Now, both 19, any homesickness has faded, replaced by soul-searching about how to fit into two radically different worlds.
Says Kainat: "If I'm wearing jeans and my friends [in Pakistan] see pictures online, they say: 'You forgot your culture.'
Her family, however, are adamant they did the right thing. Kainat relays a conversation in which her father told her to ignore others. "Now if people say: 'Don't wear nail polish', I want to know why," she adds, tapping her leopard-print trainers with maroon-painted fingers.
Though Malala was the trailblazer - aged 11, she had written a BBC blog and appeared on Pakistani TV to promote her campaign for girls' education - the three are now united behind the same cause.
Kainat, once shy, is confident about her mission. "Before, my mind was closed," she says. "I thought education just related to my family. But now I think about all girls. I want to stand up for them."
Her outlook is global. Though her parents have never left Pakistan, she shares a dorm with roommates from Brazil, Lebanon and Bermuda. And while Malala has dominated, her friends have travelled to conferences in Paris and Washington - not to mention the Nobel Peace Prize ceremony in Oslo.
To their amazement, Malala mentioned them in her speech when she became the youngest Nobel laureate, aged 17, in 2014. "I am not a lone voice. I am many. I am Malala, but I am also Shazia. I am Kainat," she told a spellbound audience.
"We are really proud," says Shazia, "we follow her and we will follow her in the future."
The three still chat online and met up in Birmingham to celebrate Eid, though they admit these get-togethers are increasingly rare. They have witnessed first-hand their friend's celebrity - Shazia says Malala struggles to go shopping without being mobbed.
Back in Wales, the girls say teachers have dubbed them the "Pakistani twins" because they are inseparable. Both erupt into giggles. They rise at 5.30am to pray before lessons. When not studying, they can be found dancing, kayaking and surfing on the Welsh coast.
The nightmares they still suffered when they arrived are behind them - now the only daily reminders are their scars and the shoulder pains they get in cold weather.
But both are aware of how different life might have been. "Some of my friends are married and have children," explains Kainat.
The girls' sights are set on university.
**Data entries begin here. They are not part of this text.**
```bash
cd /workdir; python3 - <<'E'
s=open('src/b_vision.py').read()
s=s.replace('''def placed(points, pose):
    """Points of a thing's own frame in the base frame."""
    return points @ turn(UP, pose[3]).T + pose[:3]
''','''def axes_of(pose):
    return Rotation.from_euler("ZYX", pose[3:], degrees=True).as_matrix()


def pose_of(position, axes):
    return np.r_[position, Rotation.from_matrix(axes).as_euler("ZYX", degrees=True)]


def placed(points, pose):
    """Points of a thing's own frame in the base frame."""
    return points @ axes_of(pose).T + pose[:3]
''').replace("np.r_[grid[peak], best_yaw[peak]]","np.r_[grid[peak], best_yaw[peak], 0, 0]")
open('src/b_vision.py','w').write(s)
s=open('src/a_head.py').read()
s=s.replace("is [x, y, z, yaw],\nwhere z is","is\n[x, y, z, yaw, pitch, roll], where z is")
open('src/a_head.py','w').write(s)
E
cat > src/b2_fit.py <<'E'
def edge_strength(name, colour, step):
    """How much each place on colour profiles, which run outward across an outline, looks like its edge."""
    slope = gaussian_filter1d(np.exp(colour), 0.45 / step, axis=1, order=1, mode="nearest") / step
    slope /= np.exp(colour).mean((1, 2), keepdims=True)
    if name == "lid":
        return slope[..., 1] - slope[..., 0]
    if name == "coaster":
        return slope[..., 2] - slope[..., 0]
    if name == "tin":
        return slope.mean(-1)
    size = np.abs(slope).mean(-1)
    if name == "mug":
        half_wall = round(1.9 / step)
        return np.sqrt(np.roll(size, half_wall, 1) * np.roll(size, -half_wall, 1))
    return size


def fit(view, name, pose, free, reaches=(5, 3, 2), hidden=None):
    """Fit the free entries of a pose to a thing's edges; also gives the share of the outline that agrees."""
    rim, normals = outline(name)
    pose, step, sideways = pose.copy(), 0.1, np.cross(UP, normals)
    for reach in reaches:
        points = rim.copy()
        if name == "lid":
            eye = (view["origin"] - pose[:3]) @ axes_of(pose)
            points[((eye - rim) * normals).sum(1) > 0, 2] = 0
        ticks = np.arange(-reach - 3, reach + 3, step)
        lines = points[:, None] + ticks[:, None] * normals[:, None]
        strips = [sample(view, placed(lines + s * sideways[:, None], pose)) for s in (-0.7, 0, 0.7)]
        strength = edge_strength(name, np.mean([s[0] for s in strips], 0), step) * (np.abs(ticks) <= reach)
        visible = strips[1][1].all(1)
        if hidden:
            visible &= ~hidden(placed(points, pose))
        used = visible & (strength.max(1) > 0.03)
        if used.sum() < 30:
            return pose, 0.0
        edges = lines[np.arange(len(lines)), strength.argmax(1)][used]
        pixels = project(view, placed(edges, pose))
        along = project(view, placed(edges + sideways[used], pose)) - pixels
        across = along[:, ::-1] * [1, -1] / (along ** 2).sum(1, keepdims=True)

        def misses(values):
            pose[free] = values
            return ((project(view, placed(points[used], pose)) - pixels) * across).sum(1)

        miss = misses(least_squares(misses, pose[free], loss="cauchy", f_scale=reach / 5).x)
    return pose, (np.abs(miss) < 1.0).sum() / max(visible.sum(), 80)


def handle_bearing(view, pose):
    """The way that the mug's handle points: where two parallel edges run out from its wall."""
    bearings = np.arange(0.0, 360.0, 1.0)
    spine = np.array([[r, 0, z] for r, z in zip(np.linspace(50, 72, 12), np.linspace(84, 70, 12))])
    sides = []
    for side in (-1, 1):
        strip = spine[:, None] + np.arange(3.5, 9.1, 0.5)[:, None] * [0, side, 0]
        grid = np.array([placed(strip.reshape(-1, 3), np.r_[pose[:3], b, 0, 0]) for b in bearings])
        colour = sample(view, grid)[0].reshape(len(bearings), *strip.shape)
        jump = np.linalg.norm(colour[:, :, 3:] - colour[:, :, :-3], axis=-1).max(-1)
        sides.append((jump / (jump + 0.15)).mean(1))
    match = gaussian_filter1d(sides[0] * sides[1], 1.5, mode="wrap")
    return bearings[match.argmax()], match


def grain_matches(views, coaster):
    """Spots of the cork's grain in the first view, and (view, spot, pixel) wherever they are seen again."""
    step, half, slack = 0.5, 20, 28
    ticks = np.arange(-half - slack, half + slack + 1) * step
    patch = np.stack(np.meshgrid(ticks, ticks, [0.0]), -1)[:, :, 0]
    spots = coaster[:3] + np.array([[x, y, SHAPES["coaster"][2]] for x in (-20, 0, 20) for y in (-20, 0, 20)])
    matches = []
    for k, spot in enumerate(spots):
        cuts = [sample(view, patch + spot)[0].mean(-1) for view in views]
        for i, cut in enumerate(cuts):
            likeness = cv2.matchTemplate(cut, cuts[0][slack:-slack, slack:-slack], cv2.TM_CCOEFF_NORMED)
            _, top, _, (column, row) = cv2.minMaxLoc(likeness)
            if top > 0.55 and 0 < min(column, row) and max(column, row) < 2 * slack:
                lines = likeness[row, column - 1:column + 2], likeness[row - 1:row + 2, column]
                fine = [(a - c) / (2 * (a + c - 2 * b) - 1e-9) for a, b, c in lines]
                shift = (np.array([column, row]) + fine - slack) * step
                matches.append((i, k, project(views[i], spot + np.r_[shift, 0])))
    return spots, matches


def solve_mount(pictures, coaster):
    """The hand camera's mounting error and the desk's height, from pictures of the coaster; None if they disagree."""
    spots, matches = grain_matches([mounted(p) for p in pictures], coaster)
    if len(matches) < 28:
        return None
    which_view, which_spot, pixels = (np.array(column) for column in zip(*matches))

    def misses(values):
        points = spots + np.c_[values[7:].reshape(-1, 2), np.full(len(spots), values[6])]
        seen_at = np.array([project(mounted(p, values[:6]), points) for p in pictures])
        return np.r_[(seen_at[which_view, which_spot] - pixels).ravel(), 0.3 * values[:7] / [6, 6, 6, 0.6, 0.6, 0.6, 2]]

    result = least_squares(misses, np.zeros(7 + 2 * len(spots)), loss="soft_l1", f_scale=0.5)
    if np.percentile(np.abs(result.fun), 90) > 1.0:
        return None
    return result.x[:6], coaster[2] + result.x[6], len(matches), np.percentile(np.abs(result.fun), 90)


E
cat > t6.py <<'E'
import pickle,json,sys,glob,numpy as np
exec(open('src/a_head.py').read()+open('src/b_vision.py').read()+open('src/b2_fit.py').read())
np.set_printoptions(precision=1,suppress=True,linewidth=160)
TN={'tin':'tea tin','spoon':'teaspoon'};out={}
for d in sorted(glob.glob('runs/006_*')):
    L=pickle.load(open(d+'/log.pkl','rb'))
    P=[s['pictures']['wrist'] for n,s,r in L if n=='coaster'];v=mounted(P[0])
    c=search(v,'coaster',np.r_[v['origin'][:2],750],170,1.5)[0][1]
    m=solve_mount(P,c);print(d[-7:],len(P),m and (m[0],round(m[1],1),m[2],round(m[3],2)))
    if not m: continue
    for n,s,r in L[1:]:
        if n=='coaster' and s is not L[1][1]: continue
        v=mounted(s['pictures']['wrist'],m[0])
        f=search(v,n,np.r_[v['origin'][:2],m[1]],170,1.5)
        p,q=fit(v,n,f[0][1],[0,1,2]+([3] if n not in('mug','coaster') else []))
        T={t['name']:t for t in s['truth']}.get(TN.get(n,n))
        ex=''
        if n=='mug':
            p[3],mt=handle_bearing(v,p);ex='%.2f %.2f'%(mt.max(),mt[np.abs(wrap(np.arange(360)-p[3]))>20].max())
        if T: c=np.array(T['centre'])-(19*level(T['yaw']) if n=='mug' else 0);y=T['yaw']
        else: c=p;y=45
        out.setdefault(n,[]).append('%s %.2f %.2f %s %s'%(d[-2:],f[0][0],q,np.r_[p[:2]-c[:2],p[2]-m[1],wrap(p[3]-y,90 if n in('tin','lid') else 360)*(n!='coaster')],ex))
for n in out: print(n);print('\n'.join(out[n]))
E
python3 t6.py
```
While Malala has received an offer from a top institution - understood to be Oxford - her friends were last month both given offers to study nursing at Edinburgh. Brown, who has become a mentor, is helping to find sources of funding.
They are keen to restart campaigning. And both see their futures in Pakistan.
Kainat says: "I believe I should go back to my country and try to make change there".
Adds Shazia: "However we can help, we will."